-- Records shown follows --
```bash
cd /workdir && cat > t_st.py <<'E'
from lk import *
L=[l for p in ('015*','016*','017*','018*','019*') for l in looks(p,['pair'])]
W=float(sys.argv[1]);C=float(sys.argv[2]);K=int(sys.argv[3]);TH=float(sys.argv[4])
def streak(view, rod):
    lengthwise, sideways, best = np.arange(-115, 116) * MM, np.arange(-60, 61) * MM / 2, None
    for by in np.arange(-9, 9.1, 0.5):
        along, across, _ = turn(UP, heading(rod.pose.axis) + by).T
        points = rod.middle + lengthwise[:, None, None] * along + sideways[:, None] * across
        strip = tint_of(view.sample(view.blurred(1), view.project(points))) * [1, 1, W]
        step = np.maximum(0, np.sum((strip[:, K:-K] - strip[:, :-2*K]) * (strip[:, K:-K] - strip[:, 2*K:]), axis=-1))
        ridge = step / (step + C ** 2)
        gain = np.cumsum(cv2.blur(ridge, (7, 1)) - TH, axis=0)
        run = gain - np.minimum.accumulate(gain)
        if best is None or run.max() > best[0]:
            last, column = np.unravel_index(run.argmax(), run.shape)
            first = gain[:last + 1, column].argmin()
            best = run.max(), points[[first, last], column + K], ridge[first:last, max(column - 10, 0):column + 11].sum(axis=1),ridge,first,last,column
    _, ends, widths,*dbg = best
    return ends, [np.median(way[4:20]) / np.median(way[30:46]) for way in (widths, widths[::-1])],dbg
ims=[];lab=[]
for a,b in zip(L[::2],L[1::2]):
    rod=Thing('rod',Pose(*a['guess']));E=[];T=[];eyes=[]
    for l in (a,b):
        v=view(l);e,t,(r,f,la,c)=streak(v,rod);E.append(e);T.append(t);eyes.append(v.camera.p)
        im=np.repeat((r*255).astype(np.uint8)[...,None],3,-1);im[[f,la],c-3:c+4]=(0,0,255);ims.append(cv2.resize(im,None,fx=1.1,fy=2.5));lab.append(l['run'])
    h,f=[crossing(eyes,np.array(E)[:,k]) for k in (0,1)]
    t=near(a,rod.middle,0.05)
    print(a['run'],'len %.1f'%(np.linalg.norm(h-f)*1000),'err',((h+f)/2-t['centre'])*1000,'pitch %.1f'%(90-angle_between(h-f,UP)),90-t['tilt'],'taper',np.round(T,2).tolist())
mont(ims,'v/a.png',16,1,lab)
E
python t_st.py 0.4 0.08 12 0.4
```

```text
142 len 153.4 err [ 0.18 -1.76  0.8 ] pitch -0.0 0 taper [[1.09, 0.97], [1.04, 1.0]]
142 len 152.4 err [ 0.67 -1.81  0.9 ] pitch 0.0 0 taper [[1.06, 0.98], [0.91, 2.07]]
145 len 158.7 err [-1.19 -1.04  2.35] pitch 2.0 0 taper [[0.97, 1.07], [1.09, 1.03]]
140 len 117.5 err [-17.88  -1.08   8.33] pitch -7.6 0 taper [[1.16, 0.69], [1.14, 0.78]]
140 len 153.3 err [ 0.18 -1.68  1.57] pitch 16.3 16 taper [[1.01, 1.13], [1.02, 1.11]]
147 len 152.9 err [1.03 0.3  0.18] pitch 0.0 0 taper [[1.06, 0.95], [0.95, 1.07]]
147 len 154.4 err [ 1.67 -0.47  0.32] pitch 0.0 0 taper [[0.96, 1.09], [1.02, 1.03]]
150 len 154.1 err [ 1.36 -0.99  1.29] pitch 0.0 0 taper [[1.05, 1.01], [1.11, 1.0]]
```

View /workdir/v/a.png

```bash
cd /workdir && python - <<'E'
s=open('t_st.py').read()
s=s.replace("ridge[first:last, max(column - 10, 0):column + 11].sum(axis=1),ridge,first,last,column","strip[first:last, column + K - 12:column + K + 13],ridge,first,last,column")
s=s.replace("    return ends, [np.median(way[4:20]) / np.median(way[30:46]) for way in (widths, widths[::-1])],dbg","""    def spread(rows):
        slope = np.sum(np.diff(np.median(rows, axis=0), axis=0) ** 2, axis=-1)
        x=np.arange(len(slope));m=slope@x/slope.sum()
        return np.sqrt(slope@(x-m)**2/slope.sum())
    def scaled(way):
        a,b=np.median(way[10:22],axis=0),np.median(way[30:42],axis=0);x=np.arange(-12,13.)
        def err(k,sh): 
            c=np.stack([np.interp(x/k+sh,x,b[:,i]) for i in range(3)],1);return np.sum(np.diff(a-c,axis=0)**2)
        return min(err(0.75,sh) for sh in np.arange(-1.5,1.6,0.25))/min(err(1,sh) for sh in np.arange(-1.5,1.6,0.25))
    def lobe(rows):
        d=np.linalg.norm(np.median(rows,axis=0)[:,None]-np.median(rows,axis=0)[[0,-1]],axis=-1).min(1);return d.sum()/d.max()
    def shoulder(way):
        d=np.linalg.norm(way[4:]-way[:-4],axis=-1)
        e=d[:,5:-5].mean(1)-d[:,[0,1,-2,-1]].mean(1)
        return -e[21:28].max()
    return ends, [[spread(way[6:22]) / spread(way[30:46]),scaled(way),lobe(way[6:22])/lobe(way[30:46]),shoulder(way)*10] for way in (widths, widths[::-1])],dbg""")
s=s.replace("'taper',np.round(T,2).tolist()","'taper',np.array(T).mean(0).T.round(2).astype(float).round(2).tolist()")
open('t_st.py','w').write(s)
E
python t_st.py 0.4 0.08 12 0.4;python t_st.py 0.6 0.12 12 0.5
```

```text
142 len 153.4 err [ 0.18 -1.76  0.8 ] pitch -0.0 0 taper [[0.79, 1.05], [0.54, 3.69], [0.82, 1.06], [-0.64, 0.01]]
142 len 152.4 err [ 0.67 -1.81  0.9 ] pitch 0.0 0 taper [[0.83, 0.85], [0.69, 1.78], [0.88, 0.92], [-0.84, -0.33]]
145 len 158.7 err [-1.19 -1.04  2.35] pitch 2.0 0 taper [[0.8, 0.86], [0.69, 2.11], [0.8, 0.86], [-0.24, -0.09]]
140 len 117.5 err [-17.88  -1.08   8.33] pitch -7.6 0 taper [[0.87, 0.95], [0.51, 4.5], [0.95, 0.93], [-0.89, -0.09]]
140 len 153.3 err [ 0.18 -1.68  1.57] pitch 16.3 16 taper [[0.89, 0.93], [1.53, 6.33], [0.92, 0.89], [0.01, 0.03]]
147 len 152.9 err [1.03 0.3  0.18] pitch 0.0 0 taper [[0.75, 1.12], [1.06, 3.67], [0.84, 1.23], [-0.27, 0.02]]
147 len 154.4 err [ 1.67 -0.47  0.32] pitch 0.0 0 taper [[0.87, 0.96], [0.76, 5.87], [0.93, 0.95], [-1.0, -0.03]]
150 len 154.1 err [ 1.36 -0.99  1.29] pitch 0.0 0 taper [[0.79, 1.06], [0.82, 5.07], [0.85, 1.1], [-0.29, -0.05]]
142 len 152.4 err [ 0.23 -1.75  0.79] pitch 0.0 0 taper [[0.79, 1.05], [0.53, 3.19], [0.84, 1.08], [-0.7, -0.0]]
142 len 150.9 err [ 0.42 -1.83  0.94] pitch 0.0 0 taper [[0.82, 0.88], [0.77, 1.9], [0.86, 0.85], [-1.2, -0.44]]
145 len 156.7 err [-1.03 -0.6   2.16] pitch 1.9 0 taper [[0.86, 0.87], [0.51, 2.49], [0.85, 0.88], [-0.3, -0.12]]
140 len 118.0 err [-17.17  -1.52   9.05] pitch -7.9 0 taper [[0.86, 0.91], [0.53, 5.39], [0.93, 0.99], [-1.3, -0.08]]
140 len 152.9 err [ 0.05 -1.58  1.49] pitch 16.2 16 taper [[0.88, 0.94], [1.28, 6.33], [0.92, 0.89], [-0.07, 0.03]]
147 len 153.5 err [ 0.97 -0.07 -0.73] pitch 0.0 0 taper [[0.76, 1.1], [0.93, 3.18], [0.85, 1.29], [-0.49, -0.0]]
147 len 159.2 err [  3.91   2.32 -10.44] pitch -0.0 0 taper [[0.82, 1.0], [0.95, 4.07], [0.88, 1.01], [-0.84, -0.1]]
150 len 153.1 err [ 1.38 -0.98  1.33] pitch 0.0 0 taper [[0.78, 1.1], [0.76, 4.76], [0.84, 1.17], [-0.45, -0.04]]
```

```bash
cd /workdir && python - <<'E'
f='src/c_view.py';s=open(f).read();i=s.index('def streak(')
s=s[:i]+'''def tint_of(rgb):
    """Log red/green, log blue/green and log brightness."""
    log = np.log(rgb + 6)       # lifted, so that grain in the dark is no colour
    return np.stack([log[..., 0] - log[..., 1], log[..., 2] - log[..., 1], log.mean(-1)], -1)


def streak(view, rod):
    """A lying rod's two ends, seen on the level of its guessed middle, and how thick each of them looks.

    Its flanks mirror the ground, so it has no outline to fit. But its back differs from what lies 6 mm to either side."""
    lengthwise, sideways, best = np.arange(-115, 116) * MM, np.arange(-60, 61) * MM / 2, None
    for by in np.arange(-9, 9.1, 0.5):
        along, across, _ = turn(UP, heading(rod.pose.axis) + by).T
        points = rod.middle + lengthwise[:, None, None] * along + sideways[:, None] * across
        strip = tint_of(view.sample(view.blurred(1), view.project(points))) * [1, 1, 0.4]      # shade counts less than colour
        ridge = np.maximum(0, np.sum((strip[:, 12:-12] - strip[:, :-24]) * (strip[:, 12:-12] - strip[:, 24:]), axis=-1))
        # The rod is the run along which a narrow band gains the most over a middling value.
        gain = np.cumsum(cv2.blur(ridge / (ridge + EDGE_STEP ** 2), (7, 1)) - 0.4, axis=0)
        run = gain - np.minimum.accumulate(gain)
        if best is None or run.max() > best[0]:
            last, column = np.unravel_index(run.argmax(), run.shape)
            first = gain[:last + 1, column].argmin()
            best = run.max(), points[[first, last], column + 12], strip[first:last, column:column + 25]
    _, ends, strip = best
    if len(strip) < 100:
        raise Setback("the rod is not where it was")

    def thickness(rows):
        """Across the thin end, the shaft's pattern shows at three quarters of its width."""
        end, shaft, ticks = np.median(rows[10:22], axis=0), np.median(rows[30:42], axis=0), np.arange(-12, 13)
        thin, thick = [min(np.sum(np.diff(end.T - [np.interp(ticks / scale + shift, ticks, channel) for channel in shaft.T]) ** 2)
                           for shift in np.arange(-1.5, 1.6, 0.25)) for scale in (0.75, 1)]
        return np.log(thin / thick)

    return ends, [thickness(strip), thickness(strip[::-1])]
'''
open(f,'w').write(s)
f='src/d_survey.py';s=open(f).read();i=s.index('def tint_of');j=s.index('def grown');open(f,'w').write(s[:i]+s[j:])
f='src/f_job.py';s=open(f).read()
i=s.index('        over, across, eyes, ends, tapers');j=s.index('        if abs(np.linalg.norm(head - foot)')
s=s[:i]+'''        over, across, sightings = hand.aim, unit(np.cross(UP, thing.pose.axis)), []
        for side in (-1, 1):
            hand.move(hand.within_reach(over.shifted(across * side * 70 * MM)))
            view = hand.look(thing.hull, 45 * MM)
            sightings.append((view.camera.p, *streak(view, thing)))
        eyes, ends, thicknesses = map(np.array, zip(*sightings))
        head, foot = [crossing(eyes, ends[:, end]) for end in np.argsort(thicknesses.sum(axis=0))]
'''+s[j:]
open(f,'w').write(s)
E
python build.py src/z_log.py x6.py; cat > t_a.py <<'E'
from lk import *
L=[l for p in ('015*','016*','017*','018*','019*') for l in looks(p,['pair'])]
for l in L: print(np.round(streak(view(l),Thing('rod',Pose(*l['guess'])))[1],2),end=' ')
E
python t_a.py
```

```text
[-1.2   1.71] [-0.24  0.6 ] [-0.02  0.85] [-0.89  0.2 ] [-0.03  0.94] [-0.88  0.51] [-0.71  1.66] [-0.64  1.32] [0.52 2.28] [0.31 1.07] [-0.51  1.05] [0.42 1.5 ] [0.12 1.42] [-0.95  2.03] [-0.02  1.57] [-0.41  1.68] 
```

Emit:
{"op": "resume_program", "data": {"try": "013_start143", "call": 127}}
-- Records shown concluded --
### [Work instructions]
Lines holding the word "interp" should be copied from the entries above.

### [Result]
            c=np.stack([np.interp(x/k+sh,x,b[:,i]) for i in range(3)],1);return np.sum(np.diff(a-c,axis=0)**2)
        thin, thick = [min(np.sum(np.diff(end.T - [np.interp(ticks / scale + shift, ticks, channel) for channel in shaft.T]) ** 2)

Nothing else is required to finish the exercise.